Les enseignants ressentent une énorme liberté pour planifier les heures des disciplines scolaires dans la semaine, dans l’année et cela pour plusieurs raisons.

Jules, débutant dans le métier, s’astreint à un respect plus soutenu de la prescription :.

Pour la répartition, il y a tant d'heures pour chaque discipline, au départ lorsque je fais mon planning, j'essaie de m'en tenir, en plus je dois le présenter à mon inspectrice, parce que je suis en période probatoire. Je crois qu'elle le fait non pour savoir le bon

nombre d'heures mais pour savoir quand elle me visite, pour que je ne sois pas à la piscine. Mais c'est vrai qu'en début d'année, elle contrôle ça.

(…) Mais des activités comme le dessin et la gym, c'est très rare que je laisse tomber. Si j'ai quelque chose à finir, ça peut être les maths que je laisse tomber.

(…) Je ne fais pas de sélection ou de hiérarchie entre les disciplines. C'est le moment, dans la situation qu'on décide (Jules).

Les enseignants ont donc une latitude importante pour planifier leur enseignement sur l’année, en termes d’organisation du travail scolaire, de regroupement des élèves, de partage de tâches entre collègues, entre pairs, etc.

Concernant la planification, Jules explique que la planification se fait aussi en équipe, mais aussi à partir des situations des élèves dans les savoirs. Jules rend compte de la latitude dans le travail de planification.

Tu es très libre par rapport à la planification.

(…) Si tu prends ton classeur d'objectifs-noyaux, les synonymes tu dois les faire une fois dans quatre ans, tu pourrais les faire en 6ème primaire.

(…) Après tu as un planning, mais il y a des semaines où ça change complètement en fonction de la réalité du moment.

(…) Tu commences quelque chose en maths et après tu vois que les élèves sont dedans et tu continues, tu ne casses pas l'activité, sinon ça reporte à la semaine d'après, voilà des fois tu fais des maths toute une après-midi. Il y a des fois tu ne peux pas faire ce que tu avais prévu.

(…) Lorsqu'il y a un décloisonnement, tu es obligé de le faire, tu as tout organisé, il y a des élèves qui arrivent et donc tu ne peux pas arrêter quand tu veux. (…)

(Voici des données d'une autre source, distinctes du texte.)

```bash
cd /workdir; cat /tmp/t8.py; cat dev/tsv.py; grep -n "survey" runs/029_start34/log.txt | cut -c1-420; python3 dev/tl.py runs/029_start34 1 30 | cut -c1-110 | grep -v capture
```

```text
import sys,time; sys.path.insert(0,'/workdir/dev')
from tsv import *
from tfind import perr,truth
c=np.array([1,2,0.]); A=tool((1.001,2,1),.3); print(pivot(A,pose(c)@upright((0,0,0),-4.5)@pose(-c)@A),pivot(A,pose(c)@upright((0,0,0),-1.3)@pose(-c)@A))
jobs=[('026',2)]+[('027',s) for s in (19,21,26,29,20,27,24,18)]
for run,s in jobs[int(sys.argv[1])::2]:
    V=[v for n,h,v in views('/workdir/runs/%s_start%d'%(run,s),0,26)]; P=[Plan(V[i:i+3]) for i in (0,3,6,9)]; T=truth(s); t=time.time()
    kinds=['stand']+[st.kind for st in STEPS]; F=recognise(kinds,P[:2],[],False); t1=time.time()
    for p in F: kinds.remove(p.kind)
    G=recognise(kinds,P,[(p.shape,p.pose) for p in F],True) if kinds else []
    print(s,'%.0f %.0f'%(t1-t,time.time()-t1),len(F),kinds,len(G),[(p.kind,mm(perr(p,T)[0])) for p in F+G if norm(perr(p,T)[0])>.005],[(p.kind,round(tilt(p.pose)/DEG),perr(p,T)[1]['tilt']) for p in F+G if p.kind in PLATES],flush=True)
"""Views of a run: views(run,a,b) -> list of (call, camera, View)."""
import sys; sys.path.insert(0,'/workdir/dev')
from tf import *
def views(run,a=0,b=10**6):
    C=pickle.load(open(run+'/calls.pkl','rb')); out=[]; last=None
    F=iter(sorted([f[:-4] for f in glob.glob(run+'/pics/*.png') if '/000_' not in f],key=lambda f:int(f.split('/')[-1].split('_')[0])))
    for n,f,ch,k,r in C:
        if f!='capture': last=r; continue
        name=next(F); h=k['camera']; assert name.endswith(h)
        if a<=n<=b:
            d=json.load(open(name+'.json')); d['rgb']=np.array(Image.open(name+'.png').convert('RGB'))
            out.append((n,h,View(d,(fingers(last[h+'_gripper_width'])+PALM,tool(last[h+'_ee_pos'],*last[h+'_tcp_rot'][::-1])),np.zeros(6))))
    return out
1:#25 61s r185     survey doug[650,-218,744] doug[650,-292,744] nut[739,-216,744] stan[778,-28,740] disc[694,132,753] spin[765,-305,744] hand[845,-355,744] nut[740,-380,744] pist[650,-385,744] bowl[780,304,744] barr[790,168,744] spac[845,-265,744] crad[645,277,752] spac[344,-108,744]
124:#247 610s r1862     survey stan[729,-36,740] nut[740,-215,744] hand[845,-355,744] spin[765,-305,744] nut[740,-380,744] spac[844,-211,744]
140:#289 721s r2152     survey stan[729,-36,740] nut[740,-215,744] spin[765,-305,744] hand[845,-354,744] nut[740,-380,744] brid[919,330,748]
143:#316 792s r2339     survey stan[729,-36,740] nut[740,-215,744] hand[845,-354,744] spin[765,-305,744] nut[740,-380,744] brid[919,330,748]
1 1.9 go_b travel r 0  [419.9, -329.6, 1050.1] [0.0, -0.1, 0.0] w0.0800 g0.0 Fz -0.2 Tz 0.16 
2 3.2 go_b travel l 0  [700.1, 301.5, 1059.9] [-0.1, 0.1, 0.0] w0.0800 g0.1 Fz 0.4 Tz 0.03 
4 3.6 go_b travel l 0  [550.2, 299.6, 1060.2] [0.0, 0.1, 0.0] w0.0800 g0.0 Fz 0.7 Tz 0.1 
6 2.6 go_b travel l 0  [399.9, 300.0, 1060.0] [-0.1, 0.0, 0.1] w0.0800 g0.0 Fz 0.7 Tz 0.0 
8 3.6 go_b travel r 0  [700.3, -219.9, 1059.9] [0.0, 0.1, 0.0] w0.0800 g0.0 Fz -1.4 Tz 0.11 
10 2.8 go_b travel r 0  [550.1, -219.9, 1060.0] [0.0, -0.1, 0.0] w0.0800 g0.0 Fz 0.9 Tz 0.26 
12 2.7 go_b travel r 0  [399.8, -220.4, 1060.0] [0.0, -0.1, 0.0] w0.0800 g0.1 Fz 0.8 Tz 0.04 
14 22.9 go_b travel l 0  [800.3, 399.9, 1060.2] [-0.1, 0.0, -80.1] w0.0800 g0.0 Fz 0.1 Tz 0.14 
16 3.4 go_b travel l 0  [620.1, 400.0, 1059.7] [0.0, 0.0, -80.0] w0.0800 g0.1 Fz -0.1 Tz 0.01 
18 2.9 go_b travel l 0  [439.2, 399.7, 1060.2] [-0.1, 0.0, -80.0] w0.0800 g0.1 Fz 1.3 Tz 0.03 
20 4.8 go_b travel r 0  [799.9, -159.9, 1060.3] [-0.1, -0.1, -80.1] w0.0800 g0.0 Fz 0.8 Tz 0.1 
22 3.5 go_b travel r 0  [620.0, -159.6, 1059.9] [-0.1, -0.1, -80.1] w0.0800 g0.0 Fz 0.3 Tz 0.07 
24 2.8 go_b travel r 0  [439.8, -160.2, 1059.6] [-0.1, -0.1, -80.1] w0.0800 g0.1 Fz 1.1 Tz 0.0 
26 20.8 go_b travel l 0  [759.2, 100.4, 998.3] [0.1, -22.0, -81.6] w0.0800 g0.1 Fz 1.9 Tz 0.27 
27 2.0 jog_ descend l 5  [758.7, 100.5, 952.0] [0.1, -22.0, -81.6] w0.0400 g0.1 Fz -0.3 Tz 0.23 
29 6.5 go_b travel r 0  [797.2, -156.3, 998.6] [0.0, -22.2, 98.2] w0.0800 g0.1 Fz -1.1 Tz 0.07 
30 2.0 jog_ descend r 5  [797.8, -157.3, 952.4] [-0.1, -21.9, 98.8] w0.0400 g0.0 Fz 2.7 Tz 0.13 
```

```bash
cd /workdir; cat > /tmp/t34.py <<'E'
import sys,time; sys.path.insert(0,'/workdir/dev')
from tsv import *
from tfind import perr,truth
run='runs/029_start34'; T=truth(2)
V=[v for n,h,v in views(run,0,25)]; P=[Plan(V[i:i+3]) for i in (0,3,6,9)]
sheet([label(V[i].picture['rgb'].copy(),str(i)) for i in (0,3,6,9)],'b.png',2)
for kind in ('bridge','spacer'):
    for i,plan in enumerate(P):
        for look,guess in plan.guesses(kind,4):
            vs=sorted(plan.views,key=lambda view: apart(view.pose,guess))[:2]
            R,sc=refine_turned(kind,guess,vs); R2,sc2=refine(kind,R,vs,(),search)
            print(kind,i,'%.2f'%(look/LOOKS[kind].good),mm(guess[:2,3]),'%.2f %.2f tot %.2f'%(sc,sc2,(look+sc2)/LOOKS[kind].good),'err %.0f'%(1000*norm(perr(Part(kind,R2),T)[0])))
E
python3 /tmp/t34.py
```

La proposition de la planification, je ne l'utilise pas, j'ai fait une organisation avec ma collègue. Mais en maths, oui, je l'utilise. J'ai ma propre planification. C'est ma collègue avec qui je travaille qui m'a passé sa planification, elle a de l'expérience, elle connaît bien le programme 3P. Et elle a son truc de prêt et je me suis intégré dans son programme, c'est très clair, je sais qui fait quoi, ce que je dois faire, ce qu'elle fait (Jules).